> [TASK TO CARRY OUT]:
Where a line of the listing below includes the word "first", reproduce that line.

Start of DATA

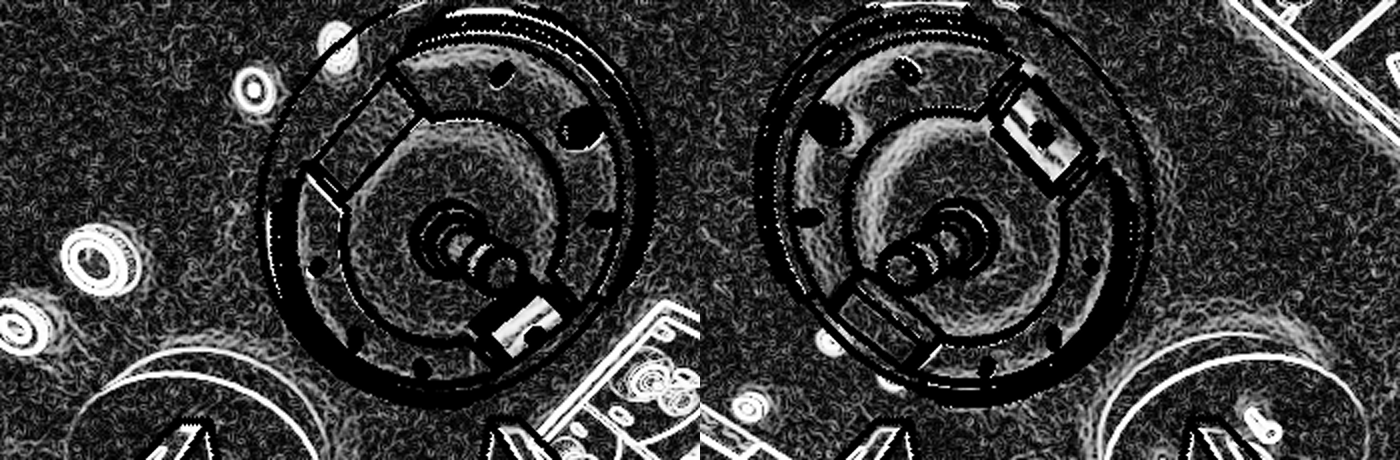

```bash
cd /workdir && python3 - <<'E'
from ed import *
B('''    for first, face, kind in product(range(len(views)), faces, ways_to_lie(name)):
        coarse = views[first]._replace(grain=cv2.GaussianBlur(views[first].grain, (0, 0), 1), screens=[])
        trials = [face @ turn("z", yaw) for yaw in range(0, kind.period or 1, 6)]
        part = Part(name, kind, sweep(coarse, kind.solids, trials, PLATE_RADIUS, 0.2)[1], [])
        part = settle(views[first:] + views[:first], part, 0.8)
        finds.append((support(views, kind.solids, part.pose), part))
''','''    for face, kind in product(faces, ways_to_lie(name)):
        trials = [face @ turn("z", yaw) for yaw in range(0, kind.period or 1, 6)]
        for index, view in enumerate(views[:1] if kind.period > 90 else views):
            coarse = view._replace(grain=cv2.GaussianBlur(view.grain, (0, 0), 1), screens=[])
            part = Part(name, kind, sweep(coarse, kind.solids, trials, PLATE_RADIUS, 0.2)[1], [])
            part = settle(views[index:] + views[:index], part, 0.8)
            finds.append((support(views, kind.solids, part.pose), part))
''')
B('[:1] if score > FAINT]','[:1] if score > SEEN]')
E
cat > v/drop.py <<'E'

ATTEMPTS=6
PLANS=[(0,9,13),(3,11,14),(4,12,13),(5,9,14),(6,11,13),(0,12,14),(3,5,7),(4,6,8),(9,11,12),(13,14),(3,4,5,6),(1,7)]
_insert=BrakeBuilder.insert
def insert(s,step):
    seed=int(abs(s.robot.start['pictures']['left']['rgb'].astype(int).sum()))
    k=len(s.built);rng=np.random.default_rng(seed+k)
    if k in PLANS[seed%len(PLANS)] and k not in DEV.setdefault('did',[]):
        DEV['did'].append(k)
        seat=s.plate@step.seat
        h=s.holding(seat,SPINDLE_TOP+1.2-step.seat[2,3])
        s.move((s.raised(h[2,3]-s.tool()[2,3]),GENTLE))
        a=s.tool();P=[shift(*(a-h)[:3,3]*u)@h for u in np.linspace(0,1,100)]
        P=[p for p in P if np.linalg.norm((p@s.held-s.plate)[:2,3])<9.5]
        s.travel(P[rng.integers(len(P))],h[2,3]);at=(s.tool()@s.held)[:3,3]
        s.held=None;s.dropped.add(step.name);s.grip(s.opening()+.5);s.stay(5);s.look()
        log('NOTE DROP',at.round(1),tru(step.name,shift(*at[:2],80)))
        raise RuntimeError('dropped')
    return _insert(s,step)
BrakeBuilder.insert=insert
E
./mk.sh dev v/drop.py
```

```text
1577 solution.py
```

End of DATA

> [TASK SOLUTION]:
B('''    for first, face, kind in product(range(len(views)), faces, ways_to_lie(name)):
        coarse = views[first]._replace(grain=cv2.GaussianBlur(views[first].grain, (0, 0), 1), screens=[])
        part = settle(views[first:] + views[:first], part, 0.8)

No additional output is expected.